Could it be that old cars make the best trips? To get its night Intercités back on track, the State has invested 91 million euros to renovate cars that are already well advanced in age. Almost the entire park has been renovated, in particular to meet today's comfort requirements. For example, Wi-Fi and electrical outlets have been installed. “Previously, we had big rough red or green blankets and sheets,” remembers Aude. Now they are duvets, more practical and warmer. » The fifty-year-old traveled as a child in comfortable sleeping cars, which no longer exist. The SNCF now markets three different classes: that with reclining seats (from €19), the second class where six passengers travel per compartment (from €29), and the first or latter accommodate four berths (from €29). of €39). The company provides customers with berths, pillows, duvets, earplugs, blindfolds, tissues and refreshing wipes.

Still a long way to go

Today, like yesterday, the experience repeats itself. “For the bunks, you have to be either at the bottom or at the top,” advises Ariane. “In the middle, we don't have space to put our things and we see everyone. Upstairs, we have space at the headboard, the heating and light buttons are next to it and we feel more isolated,” explains the thirty-year-old, who activates the “single lady” option each time she makes a reservation. » to be sure to travel in a 100% female car. “First class offers better comfort. You can sit on your berth without bending your head, and it is also wider,” adds Julien, who travels between Paris and Carmaux (Tarn) to visit his grandparents.
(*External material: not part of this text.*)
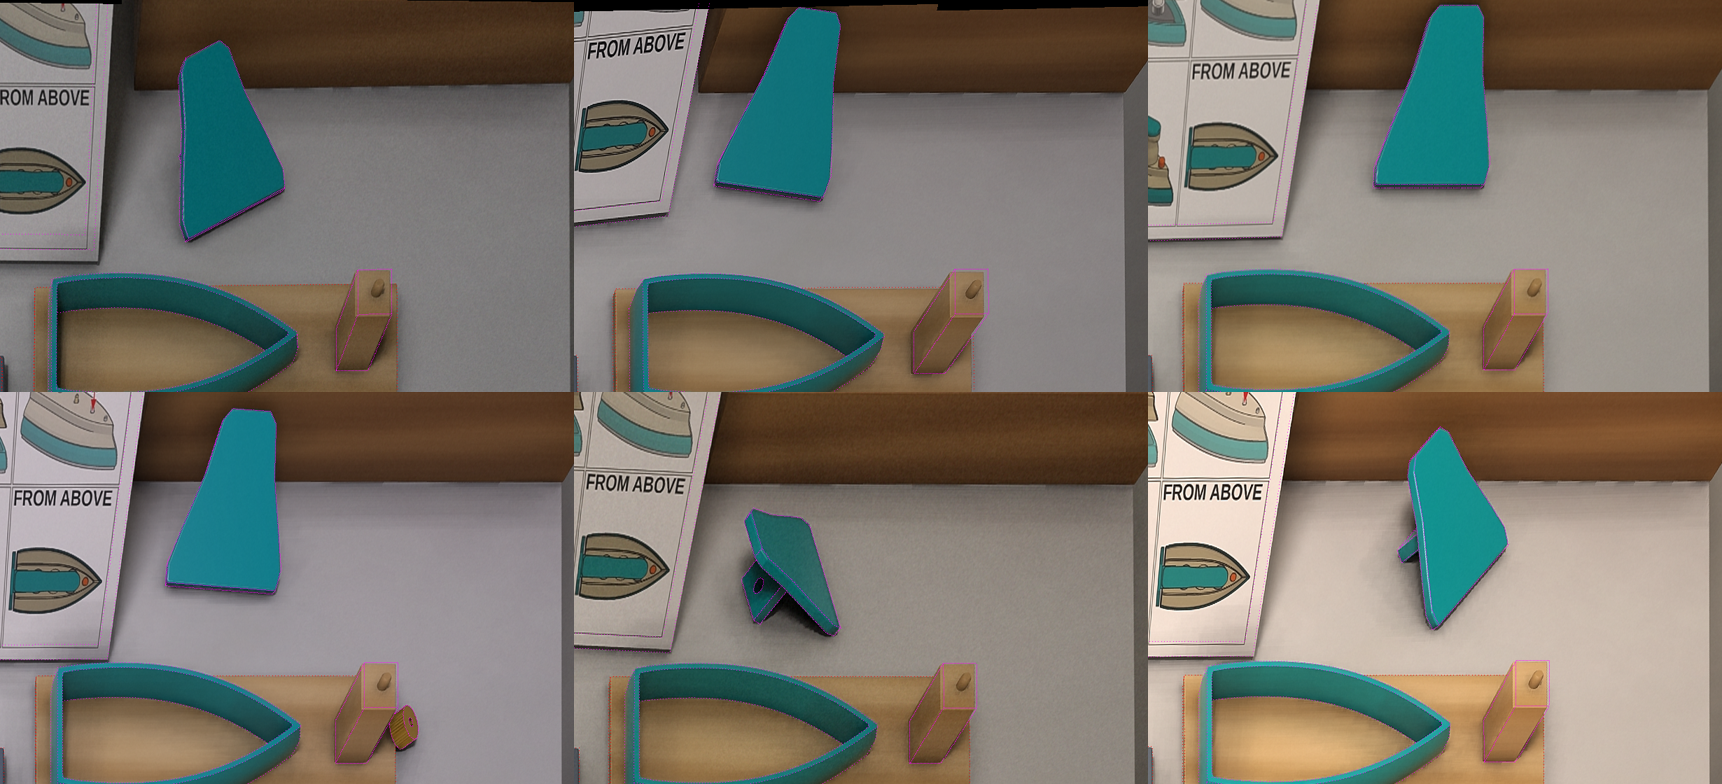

Despite their renovation, the Intercités de nuit do not offer a bar car. The catering offer is limited to snacks. It is therefore better to plan ahead… Because, beyond rudimentary comfort, the main downside is delays of several hours, last minute cancellations, changes in timetables or services. “At Christmas I was four and a half hours late; the day before, the train had arrived seven hours after the scheduled time; the next day, it was deleted,” relates Aude.
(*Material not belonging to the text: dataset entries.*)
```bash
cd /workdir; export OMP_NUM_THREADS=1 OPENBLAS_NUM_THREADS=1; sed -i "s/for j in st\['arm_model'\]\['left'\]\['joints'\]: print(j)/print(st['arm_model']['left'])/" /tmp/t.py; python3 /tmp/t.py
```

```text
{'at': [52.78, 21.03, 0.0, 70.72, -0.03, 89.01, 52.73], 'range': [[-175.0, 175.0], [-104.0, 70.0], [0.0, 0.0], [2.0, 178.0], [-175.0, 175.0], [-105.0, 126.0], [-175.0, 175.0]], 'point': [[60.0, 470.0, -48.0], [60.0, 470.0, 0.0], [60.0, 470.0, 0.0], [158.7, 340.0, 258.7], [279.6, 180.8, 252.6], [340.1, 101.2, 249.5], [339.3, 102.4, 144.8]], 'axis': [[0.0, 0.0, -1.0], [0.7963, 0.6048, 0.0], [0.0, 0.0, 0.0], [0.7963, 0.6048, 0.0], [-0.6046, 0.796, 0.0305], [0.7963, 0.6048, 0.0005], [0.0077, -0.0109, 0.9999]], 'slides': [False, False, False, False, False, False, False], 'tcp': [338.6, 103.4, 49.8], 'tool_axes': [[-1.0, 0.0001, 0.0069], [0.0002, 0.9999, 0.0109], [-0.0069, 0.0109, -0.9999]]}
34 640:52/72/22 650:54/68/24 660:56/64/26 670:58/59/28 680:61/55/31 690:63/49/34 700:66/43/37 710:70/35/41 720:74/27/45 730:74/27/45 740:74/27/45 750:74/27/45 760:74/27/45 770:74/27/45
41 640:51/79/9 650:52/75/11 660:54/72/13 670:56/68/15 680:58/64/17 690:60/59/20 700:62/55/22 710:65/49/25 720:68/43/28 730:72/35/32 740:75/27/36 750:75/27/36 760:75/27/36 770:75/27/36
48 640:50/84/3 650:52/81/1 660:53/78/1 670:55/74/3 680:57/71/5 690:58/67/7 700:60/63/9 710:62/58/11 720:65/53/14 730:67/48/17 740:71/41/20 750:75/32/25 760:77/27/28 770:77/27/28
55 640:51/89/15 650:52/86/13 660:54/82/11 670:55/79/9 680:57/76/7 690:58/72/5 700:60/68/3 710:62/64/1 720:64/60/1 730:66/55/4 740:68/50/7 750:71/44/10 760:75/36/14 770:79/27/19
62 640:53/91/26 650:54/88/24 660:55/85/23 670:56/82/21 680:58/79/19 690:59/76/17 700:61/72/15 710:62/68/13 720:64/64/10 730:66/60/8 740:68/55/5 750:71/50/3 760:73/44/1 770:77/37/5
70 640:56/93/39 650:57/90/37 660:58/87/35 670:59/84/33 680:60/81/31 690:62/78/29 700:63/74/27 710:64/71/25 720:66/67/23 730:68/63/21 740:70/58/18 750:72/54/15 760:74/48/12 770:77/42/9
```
This glaring lack of reliability results from the obsolescence of the rolling stock and railway infrastructure. Well aware of the handicap, the State has planned to renew the cars by 2030. In the meantime, travelers are philosophical: “I complained a lot about the delays, but I know there are problems on the day train too,” puts Aude into perspective. As for Ariane, although she has decided to reduce her number of monthly return trips, she assures that she remains faithful to this mode of transport: “Despite all the worries, I always enjoy taking the night train. »

Night connections

  • Yesterday: France has experienced a very dense network of night trains, from Paris but also between regions. With the democratization of the car, the TGV and air transport, the offer was reduced in the 1980s. In 2016, only two connections remained (the Pyrenees and the Alps)
  • Today: Since the end of 2023, France has ten terminals accessible by night trains, but only from Paris. Eight nationals*: Aurillac, Albi, Briançon, Cerbère, Latour-de-Carol, Nice, Tarbes, Toulouse (There are no longer any cross lines); and two international ones: Vienna (Austria) and Berlin (Germany).
  • Tomorrow: From December 2024, the Paris-Aurillac should switch to a daily schedule, compared to two round trips per week today. The Paris-Vienna/Berlin could also become daily during the last quarter of 2024. At the end of the year, Lyon could be served by the Barcelona-Zürich line, carried by the Austrian company OBB, while the company European Sleepers is studying the operation of an Amsterdam-Barcelona route, via Lille (North), Avignon (Vaucluse), Montpellier (Hérault) and Perpignan (Pyrénées-Orientales). Waiting for the French company Midnight Trains to relaunch a Paris-Venice (Italy) route in 2026?